SURABAYA | Pantaukota.com - Surabaya baru saja dikejutkan oleh insiden meninggalnya seorang pasien yang dirawat di Instalasi Gawat Darurat (IGD) RSUD Dr. Soewandhie.
Pasien tersebut, yang dirawat sejak 30 Oktober 2024, meninggal dunia pada 31 Oktober 2024, memicu keprihatinan publik dan menimbulkan berbagai spekulasi mengenai prosedur dan penanganan medis di rumah sakit tersebut.
Baca Juga: Dugaan Malpraktik, Ratusan Massa BNPM Kepung RSUD dr. M. Soewandhie
Kasus ini cepat viral dan mengundang perhatian berbagai pihak, termasuk Medical Law, lembaga advokasi hukum kesehatan yang dipimpin oleh Hari Cipto Wiyono, SH. Dalam pernyataan resminya, Hari menyerukan agar kejadian ini menjadi perhatian serius Pemerintah Kota Surabaya.
Medical Law, yang telah berkiprah dalam advokasi kesehatan sejak tahun 2008, meminta Dewan Perwakilan Rakyat Daerah (DPRD) Kota Surabaya untuk mengevaluasi kinerja RSUD Dr. Soewandhie, khususnya pada aspek sistem dan prosedur operasionalnya.
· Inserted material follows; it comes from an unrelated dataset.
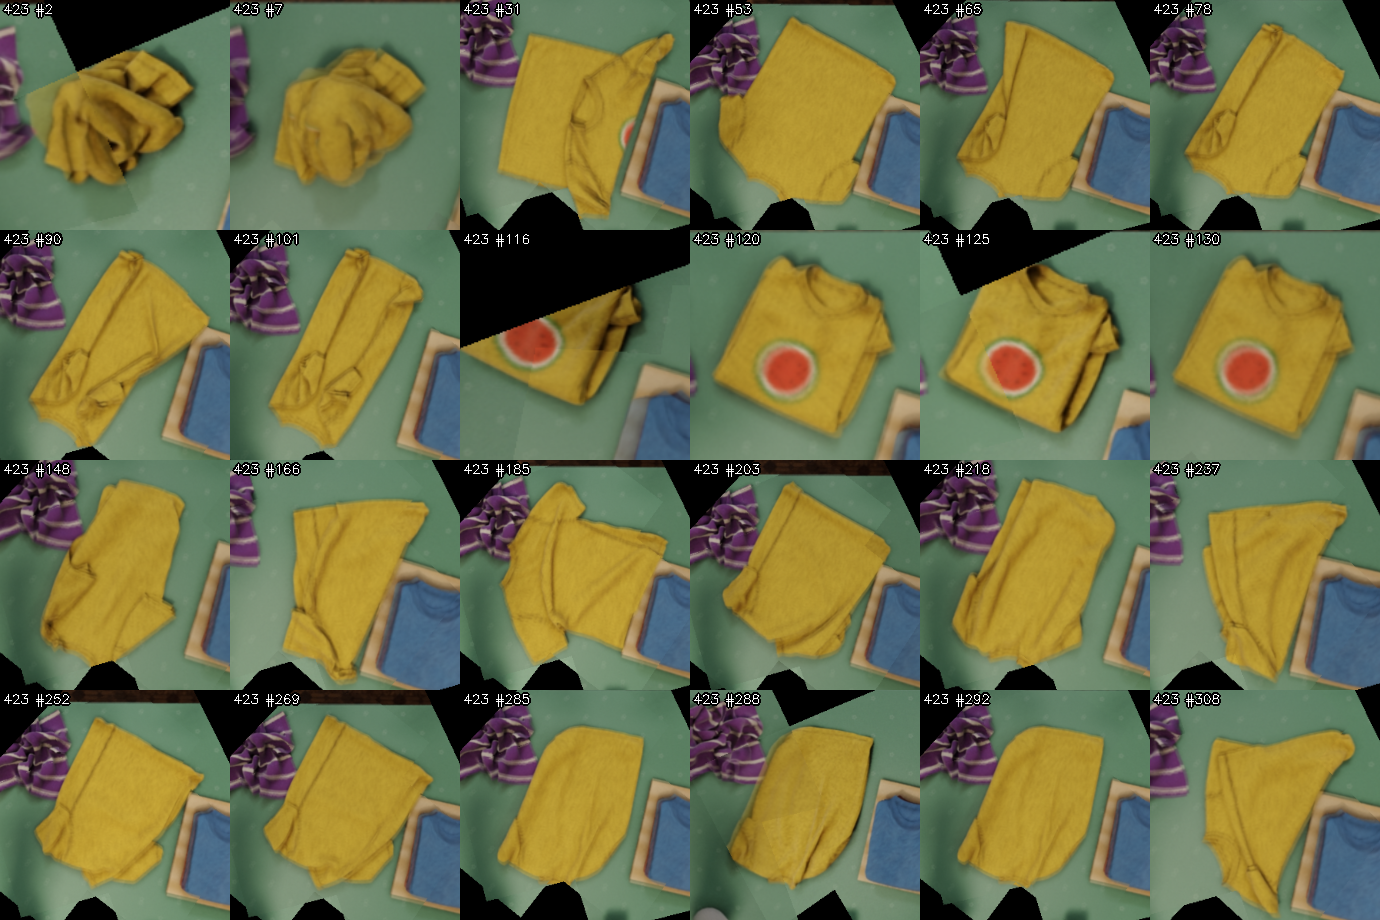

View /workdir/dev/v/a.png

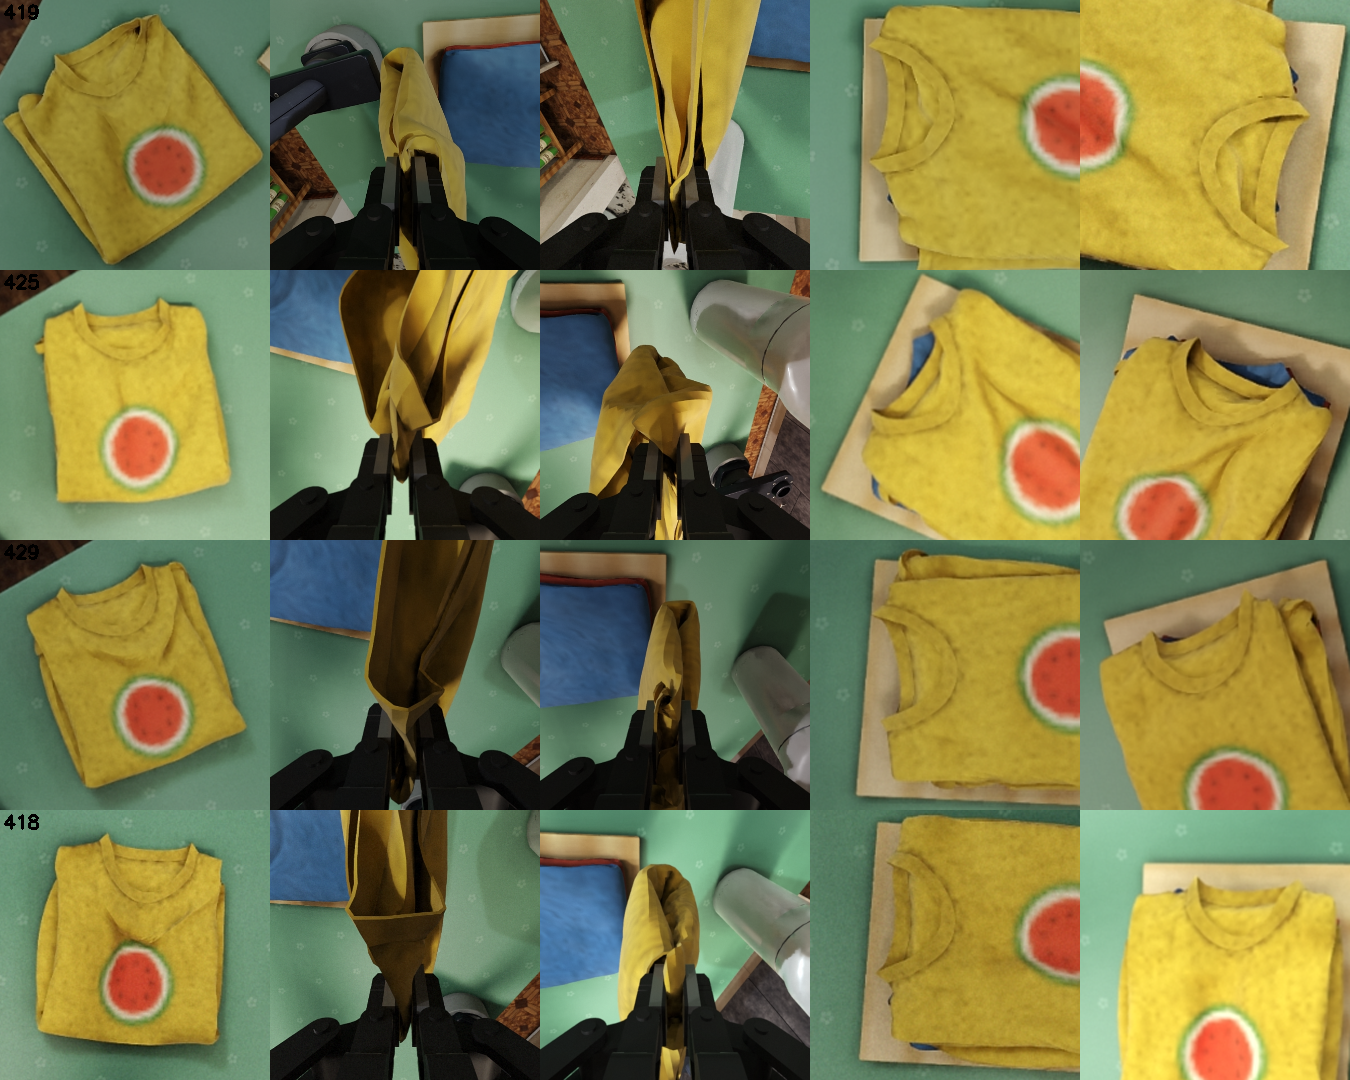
Menurut Hari, sistem pelayanan di RSUD Dr. Soewandhie perlu ditinjau ulang secara menyeluruh. Berdasarkan laporan digital yang dimiliki lembaga ini, Medical Law menyoroti adanya insiden serupa di rumah sakit tersebut.
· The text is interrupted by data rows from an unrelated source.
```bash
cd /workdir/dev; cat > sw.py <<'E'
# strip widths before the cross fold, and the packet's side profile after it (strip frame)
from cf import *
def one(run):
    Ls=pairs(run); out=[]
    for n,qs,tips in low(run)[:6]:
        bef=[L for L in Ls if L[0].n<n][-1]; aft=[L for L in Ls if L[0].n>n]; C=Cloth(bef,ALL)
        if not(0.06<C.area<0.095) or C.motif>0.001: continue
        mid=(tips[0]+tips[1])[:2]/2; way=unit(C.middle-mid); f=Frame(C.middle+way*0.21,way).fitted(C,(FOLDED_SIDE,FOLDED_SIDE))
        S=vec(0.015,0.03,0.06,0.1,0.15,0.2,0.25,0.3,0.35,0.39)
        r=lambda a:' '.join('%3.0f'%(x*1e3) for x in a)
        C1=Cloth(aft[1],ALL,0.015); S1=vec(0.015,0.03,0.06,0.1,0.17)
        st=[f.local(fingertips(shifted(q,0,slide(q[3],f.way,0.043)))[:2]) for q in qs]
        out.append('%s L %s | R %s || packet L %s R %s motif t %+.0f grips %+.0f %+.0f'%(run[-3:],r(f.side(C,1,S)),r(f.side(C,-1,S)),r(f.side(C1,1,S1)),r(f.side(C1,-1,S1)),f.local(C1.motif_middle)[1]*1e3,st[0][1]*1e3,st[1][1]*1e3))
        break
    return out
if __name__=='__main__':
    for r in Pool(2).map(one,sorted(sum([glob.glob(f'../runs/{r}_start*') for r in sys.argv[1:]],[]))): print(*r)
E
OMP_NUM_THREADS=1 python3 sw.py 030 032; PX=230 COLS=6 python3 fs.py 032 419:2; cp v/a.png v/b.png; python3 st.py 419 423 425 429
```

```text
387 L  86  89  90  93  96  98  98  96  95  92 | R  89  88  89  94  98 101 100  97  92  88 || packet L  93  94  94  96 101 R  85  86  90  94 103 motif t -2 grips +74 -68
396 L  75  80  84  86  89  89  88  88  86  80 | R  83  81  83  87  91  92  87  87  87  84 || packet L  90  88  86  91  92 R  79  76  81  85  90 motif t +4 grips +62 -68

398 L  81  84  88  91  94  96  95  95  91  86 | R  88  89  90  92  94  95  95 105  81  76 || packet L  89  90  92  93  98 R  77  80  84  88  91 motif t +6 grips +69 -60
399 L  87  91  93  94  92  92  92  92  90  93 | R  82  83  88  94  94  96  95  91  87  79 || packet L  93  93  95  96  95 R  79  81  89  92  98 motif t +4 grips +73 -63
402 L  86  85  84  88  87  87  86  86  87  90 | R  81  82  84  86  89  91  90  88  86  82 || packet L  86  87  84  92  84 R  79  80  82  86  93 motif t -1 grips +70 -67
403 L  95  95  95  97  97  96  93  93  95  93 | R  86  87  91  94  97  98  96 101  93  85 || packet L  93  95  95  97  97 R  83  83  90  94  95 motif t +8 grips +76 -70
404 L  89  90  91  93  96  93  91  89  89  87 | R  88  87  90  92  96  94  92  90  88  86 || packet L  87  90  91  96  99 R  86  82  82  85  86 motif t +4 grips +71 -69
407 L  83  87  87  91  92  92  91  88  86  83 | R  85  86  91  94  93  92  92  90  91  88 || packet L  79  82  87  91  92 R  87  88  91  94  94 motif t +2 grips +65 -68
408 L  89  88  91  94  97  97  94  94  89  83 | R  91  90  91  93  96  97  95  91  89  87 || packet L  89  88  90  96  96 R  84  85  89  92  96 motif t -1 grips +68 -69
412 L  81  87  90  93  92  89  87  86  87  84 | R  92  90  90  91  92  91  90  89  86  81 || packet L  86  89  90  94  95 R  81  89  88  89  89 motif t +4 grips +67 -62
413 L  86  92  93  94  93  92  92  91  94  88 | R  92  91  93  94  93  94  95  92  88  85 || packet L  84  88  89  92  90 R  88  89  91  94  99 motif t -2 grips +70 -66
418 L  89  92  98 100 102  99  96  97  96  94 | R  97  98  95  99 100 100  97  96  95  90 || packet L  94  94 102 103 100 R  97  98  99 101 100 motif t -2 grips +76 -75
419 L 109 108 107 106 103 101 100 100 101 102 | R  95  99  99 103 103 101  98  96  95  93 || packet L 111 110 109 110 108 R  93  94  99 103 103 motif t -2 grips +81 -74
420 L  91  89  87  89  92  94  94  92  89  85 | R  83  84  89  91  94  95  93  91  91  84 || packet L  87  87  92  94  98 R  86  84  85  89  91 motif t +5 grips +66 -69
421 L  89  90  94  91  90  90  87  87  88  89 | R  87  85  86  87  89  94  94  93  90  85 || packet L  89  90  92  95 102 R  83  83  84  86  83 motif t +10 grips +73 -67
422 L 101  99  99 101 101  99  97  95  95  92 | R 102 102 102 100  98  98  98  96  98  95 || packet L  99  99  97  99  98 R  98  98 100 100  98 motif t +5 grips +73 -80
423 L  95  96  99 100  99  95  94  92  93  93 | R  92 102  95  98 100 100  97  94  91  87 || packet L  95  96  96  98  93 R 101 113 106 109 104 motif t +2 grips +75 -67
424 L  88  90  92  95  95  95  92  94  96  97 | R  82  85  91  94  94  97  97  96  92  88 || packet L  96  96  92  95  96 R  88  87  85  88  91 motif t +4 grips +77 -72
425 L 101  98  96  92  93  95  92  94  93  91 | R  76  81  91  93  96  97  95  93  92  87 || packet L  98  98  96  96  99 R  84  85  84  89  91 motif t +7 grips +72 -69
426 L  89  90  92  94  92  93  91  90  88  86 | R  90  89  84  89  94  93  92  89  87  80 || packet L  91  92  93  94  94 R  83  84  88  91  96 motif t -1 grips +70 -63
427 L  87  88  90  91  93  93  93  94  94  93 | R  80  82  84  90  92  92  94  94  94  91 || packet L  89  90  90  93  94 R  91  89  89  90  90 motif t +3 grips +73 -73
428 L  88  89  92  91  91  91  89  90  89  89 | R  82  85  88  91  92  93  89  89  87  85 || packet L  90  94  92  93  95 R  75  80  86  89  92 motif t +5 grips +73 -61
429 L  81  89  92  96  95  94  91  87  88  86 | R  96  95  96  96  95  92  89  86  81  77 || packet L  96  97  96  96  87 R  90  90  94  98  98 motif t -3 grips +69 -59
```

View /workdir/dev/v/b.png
“Kami mendesak adanya pembaruan pada prosedur operasional standar (SOP) agar pelayanan yang diberikan sesuai dengan ekspektasi masyarakat akan keamanan dan kualitas layanan kesehatan,” tegas Hari dalam pernyataannya.
Ia juga mengingatkan bahwa nyawa tidak dapat digantikan dengan uang, sehingga penyelesaian kasus ini tidak cukup hanya dengan tali asih.
Sebagai rumah sakit milik pemerintah daerah, RSUD Dr. Soewandhie berada di bawah pengawasan Walikota Surabaya, yang menurut Hari memegang tanggung jawab besar dalam memastikan kualitas layanan kesehatan bagi warganya.
Medical Law menekankan pentingnya penempatan tenaga profesional yang berdedikasi di rumah sakit tersebut, mulai dari dokter hingga staf medis, untuk memberikan rasa aman kepada pasien.
"Pemilihan tenaga medis harus didasarkan pada kompetensi dan integritas," tambah Hari.
Sementara itu, Medical Law yang didukung oleh konsultan medis Prof. Dr. Hariyanto, seorang guru besar penyakit dalam di Universitas Airlangga (UNAIR), turut memberikan masukan bagi pembaruan sistem di RSUD Dr. Soewandhie. Prof. Hariyanto, yang dikenal sebagai tokoh sentral dalam pembentukan Undang-Undang Kesehatan mengenai status T4, menilai bahwa peran Medical Law sebagai lembaga advokasi perlu didengar oleh Kementerian Kesehatan sebagai langkah preventif dalam pelayanan kesehatan.
Hari juga mendesak agar transparansi dalam pemberian rekam medis menjadi perhatian utama di rumah sakit tersebut.
Menurutnya, dokter jaga atau tenaga medis yang menangani pasien wajib memberikan informasi lengkap terkait rekam medis, terutama mengenai obat-obatan yang diberikan.
“Transparansi dalam perawatan pasien sangat penting untuk menghindari kesalahpahaman dengan keluarga pasien,” tutup Hari dalam pernyataannya.
Kasus ini menjadi momen refleksi penting untuk memastikan bahwa layanan kesehatan di Surabaya, khususnya di RSUD Dr. Soewandhie, mampu memenuhi standar kualitas pelayanan kesehatan yang terbaik bagi masyarakat.